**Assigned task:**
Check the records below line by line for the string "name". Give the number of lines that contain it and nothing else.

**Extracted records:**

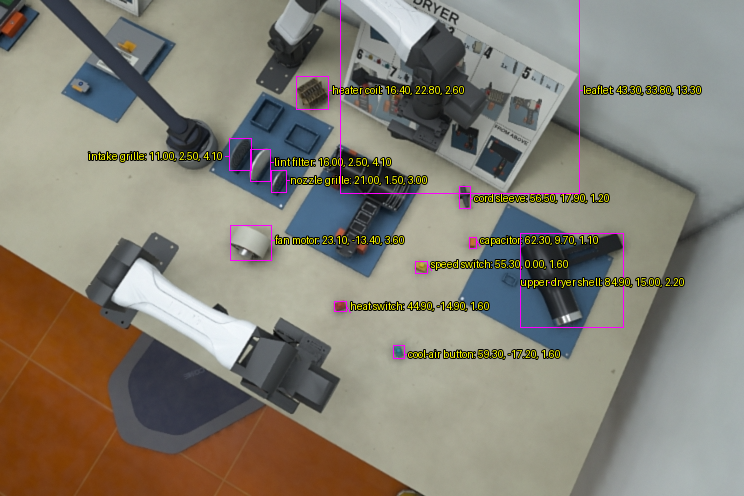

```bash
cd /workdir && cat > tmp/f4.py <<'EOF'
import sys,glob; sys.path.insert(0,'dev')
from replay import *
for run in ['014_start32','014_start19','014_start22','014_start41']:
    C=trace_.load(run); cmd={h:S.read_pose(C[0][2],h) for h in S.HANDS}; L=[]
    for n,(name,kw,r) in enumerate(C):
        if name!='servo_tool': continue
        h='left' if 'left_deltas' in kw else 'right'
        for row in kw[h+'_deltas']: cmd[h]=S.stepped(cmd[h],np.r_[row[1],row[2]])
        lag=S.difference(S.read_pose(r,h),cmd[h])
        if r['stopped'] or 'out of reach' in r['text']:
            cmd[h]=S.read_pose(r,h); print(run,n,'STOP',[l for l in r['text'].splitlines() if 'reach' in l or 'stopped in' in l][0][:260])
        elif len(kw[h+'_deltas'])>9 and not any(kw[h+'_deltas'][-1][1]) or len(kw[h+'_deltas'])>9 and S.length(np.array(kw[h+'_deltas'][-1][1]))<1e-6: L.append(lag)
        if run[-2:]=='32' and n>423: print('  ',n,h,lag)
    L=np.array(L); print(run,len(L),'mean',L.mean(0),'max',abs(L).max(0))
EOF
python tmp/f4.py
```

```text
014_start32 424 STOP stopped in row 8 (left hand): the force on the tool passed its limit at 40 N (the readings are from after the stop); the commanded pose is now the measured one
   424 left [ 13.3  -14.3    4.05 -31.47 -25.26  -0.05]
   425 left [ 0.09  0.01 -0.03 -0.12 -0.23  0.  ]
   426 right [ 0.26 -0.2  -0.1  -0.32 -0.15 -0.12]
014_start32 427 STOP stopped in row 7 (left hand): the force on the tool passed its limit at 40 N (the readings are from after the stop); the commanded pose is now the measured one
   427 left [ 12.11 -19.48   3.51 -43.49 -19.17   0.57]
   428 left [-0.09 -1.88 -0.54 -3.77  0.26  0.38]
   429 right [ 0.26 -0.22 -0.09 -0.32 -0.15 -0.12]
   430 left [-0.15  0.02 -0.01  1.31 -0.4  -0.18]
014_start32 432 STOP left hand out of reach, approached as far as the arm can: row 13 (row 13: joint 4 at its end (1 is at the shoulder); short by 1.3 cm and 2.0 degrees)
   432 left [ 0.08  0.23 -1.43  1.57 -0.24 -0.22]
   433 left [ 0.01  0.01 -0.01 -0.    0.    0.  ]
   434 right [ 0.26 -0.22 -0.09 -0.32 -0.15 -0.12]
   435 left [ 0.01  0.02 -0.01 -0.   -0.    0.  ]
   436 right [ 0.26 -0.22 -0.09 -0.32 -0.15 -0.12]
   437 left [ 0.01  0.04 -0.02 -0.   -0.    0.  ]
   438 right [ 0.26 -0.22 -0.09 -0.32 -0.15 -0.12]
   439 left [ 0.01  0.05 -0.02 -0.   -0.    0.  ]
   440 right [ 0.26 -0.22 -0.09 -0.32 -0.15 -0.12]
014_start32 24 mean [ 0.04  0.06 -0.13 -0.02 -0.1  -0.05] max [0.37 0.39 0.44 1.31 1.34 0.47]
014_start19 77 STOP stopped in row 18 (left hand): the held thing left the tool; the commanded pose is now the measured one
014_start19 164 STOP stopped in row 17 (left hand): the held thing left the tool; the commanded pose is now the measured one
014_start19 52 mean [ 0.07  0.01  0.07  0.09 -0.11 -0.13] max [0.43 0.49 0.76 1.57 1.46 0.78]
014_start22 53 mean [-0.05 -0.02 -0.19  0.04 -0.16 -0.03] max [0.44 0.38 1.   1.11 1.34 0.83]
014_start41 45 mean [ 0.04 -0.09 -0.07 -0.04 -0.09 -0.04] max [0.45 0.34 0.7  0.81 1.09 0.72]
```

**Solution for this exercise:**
2